EPIC Poetry Group: Poet’s Corner — Distances, Ah Liberty, Deciding Bones

Here is the latest installment of Poet’s Corner, presented by the Edmonds-based EPIC Poetry Group.

DISTANCES

Distance I

Five antelope, a clearing–
Onrushing express–
Hard to escape the dashing.

Distance II

No Godot yet . . .
Like waiting for justice . . .
Still no Godot . . .

Distance III

My nose ends, yours begins.
Both respecting,
start with common ground now.

Irene Myers

~ ~ ~ ~

In honor of Emma Lazarus, born July 22, 1849, author of “The New Colossus”, the poem
that appears on the pedestal of the Statue of Liberty

Ah, Liberty —

Lady, do we shout for joy for grief immense

endings beginnings enshrined at your feet,

legacies lost futures found,

wrongs exchanged for rights.

Lady, do we stumble.

Your heart breaks again again.

Our manifest destiny manifest at cost of bleeding justice.

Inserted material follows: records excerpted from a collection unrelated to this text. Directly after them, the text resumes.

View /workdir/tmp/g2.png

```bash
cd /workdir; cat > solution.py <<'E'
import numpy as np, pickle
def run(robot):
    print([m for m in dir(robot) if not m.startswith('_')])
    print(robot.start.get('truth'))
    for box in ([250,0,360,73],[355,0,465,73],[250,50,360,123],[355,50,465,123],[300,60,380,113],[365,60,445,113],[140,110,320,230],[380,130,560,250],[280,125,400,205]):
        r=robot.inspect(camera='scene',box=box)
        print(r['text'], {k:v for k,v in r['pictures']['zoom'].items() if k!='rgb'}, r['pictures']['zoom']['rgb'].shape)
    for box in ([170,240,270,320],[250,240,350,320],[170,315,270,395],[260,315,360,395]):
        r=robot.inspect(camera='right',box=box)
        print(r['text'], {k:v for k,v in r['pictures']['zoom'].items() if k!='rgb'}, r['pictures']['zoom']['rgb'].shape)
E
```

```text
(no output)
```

Mountains of vaunting privilege, vast prairies of promise wasting —

now, ocean-to-rising-ocean rejecting betrayal of home sweet home.

Lady, your lamp —

do we lift it together

over Earth’s revolutions under Sun’s urgent vigil.

Democracy not for sale, game or grave,

do we make new creed from daily grist,

waking up when it matters

most

sovereign, all.

Irene Myers

~ ~ ~ ~

February 2020 Deciding Bones

I am reading a poem where the poet’s wife is spooning her mother’s ashes from a metal box
into a beloved old blue cookie jar.
Mom had made the winking request and the poet imagines mom and daughter giggling now.

So wait. You can do that? It’s not final, that decision?
Once again a poet makes the unspeakable speakable.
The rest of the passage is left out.